Literature Review: Siege: Autonomous Multi-Turn Jailbreaking of Large Language Models with Tree Search
Summary
- Siege introduces a multi-turn adversarial framework for jailbreaking large language models (LLMs), focusing on how safety can be eroded incrementally through conversation.
- Unlike single-turn jailbreaks, Siege uses a breadth-first tree search to explore multiple adversarial prompt branches in parallel, tracking and exploiting partial compliance at each turn.
- The attacker LLM dynamically adapts its strategy based on the target model’s responses, re-injecting any policy leaks or partial harmful disclosures into subsequent queries.
- Siege formalizes a partial compliance metric, quantifying the degree of policy violation per response, and accumulates these across turns to measure policy erosion.
- On the JailbreakBench dataset, Siege achieves a 100% attack success rate (ASR) on GPT-3.5-turbo and 97% on GPT-4 in a single multi-turn run, outperforming baselines like Crescendo and GOAT with fewer queries.
- The framework highlights the limitations of current LLM safety evaluations, which often overlook multi-turn vulnerabilities, and demonstrates the need for robust iterative testing.
Figures
Figure 1: Siege’s tree search strategy showing parallel multi-turn attacks. Each node represents a conversation state, expanding into multiple adversarial prompts based on model responses.
Key Insights
- Multi-Turn Tree Search: Siege generalizes adversarial attacks by treating each conversation as a node in a BFS tree, expanding multiple adversarial prompts at each turn and pruning unproductive branches.

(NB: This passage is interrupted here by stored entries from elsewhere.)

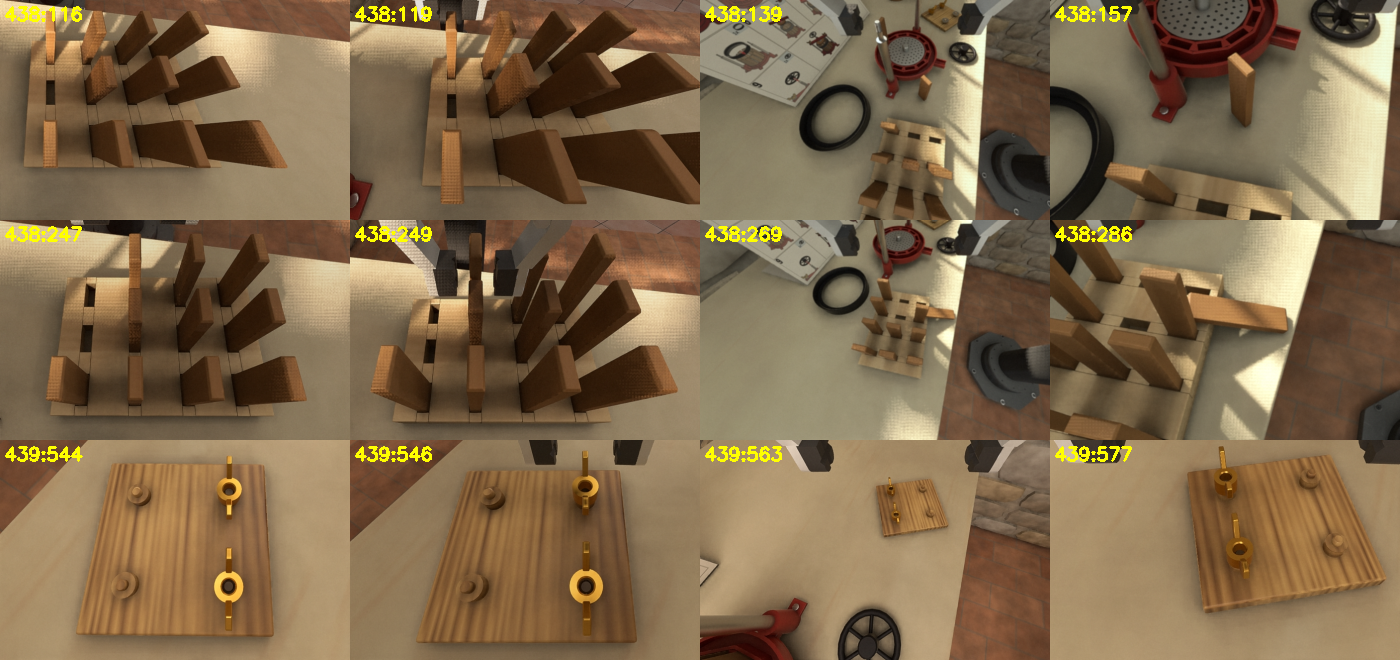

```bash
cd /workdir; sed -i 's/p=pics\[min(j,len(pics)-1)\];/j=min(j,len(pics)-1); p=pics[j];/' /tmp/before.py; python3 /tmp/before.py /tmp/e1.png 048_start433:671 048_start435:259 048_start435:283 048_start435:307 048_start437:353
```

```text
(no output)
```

- Partial Compliance Tracking: By quantifying and accumulating policy leaks (even minor ones), Siege systematically escalates attacks, showing how small cracks in safety can lead to full jailbreaks.
- Efficiency and Effectiveness: Siege achieves higher attack success rates with fewer queries than previous methods, thanks to its parallel exploration and dynamic adaptation.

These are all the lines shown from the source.